A WP:FRINGE sexologist, known for his pathologizing views on transgender people, edited wikipedia's articles on trans topics and researchers he worked with for over a decade. Like Al Capone getting got on tax evasion - Cantor's years of COI editing and CPOV pushing was not enough, but the use of sockpuppets was. In 2013, an arbitrator had wisely noted the decision in no way implies a side is "right", hence the reason for the "limits of arbitration" principle. There are issues here with discussions over what constitutes reliable sources and fringe theories that are not addressed by the decision.[21] Alas, the issue was kicked down the road, only to bounce onward until 2021 when he was blocked for breaking his IBAN and socking. Perhaps it is only coincidence that since 2021 he has testified in 25 cases seeking to restrict transgender rights in the U.S after being hired by the Alliance Defending Freedom?[22]

Now, we can look at the more recent example.
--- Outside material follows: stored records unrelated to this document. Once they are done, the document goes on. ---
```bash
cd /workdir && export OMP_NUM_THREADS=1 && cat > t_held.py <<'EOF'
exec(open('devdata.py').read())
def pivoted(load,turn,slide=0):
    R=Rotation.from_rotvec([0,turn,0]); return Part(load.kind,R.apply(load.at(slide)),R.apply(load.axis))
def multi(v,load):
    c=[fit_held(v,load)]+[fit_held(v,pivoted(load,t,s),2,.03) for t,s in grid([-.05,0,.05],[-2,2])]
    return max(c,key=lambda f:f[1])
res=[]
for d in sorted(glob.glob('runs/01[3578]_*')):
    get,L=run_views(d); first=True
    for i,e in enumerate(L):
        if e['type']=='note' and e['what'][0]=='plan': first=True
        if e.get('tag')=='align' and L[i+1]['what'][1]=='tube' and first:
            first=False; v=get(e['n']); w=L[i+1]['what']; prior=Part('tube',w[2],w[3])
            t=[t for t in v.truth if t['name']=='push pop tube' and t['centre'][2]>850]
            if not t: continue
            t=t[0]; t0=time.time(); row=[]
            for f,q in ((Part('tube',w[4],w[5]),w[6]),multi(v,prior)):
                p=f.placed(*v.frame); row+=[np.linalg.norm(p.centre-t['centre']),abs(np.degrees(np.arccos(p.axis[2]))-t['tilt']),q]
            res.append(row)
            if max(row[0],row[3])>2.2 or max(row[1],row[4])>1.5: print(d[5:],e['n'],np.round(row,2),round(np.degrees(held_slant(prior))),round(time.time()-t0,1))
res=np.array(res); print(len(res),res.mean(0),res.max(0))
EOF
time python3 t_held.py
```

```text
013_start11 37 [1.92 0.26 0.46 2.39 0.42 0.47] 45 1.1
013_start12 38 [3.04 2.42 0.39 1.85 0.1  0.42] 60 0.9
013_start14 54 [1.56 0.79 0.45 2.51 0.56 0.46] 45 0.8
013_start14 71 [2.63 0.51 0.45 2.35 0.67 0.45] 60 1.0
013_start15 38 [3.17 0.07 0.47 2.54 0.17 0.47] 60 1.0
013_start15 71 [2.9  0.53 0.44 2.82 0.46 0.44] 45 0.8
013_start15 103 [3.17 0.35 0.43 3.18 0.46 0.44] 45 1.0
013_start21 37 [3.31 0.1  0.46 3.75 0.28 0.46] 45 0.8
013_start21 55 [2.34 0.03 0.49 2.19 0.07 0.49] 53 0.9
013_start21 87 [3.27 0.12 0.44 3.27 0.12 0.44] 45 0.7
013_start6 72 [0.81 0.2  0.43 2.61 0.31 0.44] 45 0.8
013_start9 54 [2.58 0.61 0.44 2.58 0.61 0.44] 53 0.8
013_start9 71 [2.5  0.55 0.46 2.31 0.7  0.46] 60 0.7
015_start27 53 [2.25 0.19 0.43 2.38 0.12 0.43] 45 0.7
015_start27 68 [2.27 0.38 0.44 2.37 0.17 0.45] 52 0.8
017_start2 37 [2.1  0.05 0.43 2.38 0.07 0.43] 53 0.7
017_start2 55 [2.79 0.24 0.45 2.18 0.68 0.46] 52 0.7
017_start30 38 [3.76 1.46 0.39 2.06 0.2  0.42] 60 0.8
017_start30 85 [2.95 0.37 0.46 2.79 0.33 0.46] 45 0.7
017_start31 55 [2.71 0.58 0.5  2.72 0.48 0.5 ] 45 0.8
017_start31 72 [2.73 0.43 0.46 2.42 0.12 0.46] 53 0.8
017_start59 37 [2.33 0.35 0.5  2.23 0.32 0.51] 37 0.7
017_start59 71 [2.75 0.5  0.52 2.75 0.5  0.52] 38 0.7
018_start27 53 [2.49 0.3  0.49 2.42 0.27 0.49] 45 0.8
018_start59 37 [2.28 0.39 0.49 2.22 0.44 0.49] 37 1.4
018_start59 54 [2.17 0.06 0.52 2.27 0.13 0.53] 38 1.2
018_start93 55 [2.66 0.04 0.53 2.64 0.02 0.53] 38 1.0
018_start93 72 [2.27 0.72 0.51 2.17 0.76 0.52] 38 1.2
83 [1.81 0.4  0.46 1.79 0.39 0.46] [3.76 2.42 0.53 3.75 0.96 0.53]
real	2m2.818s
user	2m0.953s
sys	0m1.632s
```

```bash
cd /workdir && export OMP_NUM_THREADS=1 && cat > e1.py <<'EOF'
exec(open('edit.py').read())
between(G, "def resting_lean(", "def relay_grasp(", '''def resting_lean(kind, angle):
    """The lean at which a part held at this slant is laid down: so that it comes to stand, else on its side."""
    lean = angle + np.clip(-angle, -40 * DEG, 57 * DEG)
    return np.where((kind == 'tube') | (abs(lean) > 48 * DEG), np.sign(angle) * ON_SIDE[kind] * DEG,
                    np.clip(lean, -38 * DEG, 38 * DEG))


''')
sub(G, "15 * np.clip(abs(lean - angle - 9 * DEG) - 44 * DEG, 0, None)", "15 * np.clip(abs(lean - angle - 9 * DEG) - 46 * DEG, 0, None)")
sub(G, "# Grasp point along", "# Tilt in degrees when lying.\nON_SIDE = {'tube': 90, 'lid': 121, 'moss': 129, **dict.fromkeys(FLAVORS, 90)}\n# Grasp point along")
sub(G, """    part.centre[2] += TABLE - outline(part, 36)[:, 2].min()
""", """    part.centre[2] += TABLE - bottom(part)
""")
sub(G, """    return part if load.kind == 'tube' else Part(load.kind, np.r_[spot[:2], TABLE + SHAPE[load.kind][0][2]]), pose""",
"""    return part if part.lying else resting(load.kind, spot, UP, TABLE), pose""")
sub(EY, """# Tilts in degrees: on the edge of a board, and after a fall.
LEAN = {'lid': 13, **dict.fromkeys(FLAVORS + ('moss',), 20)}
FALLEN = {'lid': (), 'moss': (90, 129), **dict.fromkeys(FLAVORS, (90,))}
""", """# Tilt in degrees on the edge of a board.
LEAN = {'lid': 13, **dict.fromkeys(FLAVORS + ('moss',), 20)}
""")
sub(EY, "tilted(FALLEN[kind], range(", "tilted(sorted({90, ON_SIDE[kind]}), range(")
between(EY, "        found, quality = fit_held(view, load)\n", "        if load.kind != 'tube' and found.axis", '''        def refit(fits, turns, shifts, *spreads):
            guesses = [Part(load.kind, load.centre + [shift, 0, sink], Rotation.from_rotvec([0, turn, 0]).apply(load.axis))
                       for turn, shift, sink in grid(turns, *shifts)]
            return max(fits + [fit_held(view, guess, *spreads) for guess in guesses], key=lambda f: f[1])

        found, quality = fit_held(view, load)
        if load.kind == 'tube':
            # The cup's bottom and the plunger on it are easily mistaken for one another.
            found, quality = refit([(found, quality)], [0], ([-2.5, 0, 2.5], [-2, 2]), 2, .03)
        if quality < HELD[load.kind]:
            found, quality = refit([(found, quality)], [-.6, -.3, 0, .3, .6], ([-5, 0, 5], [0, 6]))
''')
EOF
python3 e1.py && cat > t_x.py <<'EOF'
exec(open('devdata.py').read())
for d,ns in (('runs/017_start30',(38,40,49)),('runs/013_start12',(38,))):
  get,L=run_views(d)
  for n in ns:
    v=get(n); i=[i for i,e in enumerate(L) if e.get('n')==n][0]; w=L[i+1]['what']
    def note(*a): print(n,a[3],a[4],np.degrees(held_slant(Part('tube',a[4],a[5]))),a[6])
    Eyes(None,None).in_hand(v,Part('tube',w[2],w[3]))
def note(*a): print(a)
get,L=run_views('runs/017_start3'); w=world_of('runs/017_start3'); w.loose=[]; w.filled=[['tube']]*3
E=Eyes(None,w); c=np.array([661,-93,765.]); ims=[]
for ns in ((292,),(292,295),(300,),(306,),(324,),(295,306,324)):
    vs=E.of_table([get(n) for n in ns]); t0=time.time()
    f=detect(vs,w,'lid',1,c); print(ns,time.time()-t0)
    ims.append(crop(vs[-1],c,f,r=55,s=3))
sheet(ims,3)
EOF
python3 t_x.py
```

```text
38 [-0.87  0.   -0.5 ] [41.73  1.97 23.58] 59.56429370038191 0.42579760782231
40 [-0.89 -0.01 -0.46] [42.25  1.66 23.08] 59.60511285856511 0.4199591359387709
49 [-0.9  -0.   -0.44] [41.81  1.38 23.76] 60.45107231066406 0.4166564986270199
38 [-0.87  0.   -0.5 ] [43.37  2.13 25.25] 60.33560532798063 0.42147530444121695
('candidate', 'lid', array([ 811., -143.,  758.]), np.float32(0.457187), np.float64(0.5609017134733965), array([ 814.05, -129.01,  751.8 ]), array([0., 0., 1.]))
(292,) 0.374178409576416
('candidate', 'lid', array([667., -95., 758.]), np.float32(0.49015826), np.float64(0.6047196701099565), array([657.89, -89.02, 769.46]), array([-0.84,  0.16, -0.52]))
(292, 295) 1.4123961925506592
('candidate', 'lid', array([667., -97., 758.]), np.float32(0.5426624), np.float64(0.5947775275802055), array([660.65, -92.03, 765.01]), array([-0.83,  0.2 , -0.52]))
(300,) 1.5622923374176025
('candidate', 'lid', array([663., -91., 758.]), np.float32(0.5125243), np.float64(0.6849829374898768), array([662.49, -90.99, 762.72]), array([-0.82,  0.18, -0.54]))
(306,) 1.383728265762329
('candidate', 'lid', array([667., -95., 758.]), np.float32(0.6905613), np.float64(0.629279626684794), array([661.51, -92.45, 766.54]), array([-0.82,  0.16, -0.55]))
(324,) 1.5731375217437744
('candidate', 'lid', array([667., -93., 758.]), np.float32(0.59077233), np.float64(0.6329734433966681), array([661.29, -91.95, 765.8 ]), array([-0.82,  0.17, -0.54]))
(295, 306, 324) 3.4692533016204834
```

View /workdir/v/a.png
In April of this year, I filed a report at WP:AE for User:A Wider Lens.[23] Having received the equivalent of a GENSEX block on the Dutch Wikipedia for tendentious fringe promotion after years of issues,[24] this user began to edit the English one and swiftly began to edit war. What immediately popped out was the username was a reference to the "A Wider Lens" podcast, produced by Genspect. A quick review of their global contributions showed they consistently cited Genspect and Genspect in a trenchcoat the Society for Evidence-Based Gender Medicine. These organizations advocate gender exploratory therapy, a not-so-subtle rebranding of conversion therapy. For transparency, I wrote the articles on Genspect and SEGM - while they objected[25][26], consensus and RS have continued to agree they are quacks. A Wider Lens was swiftly blocked, aided by their incivility. Shortly after, they (and a sock they created) were globally locked due to cross-wiki abuse.[27][28]

Remember that SPLC report mentioned above describing Cantor as part of the old guard? It described the new guard as Genspect, SEGM, and a whole host of other astro-turfed organizations - which heavily cite, support, and work with the old. The fringe groups and activists advocating these views have passed the baton.

What can we take away from this? What can we make of the fact that on the same platform, the same fringe views were treated incredibly differently just a few years apart? Have these views gotten more FRINGE or the community better at recognizing them for what they are? While it's sad to think that in the past, queerphobic advocates have subverted Wikipedia successfuly, I choose to have the cheerful takeaway that the times they are a-changin'.